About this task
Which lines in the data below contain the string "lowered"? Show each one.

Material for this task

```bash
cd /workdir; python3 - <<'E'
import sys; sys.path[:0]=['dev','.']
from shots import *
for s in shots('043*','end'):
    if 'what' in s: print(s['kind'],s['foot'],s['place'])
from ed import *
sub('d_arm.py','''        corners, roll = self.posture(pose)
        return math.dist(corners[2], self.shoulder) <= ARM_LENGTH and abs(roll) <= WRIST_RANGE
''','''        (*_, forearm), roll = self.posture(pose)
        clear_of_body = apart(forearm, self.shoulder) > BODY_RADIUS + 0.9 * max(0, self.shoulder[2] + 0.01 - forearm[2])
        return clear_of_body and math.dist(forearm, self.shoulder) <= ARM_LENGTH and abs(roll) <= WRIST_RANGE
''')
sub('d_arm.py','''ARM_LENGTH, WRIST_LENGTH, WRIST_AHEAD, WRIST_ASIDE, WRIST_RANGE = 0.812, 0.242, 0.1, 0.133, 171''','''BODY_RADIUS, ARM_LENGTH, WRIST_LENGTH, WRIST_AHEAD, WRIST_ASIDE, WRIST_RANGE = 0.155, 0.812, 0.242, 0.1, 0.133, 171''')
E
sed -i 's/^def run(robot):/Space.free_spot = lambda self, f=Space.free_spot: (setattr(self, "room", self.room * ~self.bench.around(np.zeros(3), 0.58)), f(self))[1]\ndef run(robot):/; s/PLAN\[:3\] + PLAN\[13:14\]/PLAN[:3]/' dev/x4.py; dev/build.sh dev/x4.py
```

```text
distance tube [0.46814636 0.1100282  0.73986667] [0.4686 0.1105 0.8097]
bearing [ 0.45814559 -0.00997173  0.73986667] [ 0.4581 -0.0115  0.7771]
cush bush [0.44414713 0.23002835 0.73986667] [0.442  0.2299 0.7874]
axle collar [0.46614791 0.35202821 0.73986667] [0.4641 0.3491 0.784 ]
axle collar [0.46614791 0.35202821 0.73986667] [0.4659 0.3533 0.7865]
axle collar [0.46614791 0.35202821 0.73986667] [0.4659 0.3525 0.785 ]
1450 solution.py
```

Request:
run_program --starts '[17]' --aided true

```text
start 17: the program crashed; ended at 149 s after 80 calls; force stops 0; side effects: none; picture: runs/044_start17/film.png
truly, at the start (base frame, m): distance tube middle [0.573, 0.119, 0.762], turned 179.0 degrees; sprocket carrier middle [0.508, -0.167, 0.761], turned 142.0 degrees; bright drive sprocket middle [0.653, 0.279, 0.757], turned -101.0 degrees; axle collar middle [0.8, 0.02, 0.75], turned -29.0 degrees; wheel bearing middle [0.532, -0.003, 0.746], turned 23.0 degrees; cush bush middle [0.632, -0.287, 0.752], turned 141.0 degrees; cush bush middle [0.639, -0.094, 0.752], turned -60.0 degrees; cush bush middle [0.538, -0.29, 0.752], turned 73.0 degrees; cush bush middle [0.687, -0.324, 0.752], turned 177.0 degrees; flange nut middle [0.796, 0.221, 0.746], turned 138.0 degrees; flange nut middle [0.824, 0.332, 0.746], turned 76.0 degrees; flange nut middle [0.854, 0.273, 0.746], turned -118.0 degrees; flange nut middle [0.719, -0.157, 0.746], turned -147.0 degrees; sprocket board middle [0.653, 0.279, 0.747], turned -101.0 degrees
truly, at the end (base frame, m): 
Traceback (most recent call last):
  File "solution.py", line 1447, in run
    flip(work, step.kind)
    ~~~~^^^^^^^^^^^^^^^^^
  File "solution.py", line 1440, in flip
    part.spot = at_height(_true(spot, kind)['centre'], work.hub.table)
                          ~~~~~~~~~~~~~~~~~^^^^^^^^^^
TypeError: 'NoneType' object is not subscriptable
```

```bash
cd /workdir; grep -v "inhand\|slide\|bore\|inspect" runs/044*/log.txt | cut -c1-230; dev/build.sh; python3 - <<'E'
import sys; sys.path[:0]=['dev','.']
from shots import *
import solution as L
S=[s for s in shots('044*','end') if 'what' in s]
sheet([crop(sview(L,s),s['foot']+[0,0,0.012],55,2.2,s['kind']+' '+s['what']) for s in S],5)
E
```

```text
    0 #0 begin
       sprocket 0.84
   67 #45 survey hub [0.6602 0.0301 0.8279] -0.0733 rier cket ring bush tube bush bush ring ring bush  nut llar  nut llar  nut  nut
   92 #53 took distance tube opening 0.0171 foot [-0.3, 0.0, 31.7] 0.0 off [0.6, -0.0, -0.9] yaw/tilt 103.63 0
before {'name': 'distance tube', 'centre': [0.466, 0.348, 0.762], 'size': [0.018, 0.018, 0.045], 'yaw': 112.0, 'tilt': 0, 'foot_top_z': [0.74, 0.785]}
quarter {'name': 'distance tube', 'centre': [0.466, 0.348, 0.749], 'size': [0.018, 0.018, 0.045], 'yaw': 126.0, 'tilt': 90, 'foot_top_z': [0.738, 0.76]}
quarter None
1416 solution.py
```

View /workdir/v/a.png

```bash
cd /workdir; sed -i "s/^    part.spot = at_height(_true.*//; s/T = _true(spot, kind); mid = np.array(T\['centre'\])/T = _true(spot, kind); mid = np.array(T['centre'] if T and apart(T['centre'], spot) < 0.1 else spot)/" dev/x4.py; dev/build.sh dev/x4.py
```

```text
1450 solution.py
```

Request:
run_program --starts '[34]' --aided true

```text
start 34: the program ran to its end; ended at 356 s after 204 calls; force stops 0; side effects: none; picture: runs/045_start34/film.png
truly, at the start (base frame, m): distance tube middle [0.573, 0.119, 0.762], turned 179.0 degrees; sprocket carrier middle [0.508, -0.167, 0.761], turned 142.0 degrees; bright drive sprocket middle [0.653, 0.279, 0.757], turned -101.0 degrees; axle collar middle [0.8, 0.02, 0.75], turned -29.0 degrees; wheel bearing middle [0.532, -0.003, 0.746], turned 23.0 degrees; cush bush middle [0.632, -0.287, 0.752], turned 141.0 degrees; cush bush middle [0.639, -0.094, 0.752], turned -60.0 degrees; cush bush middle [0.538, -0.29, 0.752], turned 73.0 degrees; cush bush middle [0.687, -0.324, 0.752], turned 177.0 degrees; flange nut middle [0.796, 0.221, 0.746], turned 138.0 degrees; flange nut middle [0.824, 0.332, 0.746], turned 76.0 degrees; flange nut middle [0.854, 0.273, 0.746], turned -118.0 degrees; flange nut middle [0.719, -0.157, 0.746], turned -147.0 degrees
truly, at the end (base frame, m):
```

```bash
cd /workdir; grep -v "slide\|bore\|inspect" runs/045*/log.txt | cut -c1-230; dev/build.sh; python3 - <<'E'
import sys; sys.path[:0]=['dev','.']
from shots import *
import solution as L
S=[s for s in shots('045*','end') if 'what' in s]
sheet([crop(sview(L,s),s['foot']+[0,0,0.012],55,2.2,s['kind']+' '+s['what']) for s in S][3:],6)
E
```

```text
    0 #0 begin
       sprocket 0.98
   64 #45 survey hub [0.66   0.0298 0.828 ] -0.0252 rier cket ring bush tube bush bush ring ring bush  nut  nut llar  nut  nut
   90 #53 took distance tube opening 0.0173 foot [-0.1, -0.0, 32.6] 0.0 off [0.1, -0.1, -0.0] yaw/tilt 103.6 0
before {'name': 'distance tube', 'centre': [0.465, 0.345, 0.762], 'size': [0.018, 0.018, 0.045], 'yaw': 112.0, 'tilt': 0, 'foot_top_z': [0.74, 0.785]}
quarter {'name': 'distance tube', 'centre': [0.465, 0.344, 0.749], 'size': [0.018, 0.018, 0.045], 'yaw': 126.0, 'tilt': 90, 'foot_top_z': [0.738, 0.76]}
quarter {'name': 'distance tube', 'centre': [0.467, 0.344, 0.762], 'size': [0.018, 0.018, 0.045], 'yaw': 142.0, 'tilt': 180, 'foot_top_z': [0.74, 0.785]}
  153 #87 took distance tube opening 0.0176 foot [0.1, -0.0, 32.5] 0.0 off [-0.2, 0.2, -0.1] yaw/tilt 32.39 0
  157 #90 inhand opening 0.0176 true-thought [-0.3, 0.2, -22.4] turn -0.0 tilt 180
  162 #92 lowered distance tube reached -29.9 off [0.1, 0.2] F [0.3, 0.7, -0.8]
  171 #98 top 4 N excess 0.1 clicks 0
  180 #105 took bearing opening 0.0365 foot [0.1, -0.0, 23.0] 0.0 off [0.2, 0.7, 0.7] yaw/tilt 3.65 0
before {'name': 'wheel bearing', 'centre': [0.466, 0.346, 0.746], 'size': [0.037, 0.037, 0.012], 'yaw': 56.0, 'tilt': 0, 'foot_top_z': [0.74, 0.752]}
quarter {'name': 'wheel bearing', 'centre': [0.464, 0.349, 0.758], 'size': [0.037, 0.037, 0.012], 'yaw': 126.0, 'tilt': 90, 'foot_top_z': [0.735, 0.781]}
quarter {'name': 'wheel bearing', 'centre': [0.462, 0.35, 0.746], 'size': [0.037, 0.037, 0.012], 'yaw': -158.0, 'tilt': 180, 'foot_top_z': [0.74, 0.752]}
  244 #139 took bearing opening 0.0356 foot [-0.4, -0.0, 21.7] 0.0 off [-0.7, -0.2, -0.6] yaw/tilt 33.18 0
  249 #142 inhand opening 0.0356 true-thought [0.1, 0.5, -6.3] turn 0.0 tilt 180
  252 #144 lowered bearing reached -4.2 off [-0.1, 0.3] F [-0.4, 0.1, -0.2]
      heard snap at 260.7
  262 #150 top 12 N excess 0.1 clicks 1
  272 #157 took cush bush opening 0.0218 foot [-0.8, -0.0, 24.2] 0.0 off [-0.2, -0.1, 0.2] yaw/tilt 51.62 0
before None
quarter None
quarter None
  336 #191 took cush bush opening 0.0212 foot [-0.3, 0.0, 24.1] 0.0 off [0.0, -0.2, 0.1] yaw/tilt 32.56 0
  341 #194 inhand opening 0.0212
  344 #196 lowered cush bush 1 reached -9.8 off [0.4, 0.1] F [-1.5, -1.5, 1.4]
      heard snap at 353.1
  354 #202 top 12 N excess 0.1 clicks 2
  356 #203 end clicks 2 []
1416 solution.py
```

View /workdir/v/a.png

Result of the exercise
  162 #92 lowered distance tube reached -29.9 off [0.1, 0.2] F [0.3, 0.7, -0.8]
  252 #144 lowered bearing reached -4.2 off [-0.1, 0.3] F [-0.4, 0.1, -0.2]
  344 #196 lowered cush bush 1 reached -9.8 off [0.4, 0.1] F [-1.5, -1.5, 1.4]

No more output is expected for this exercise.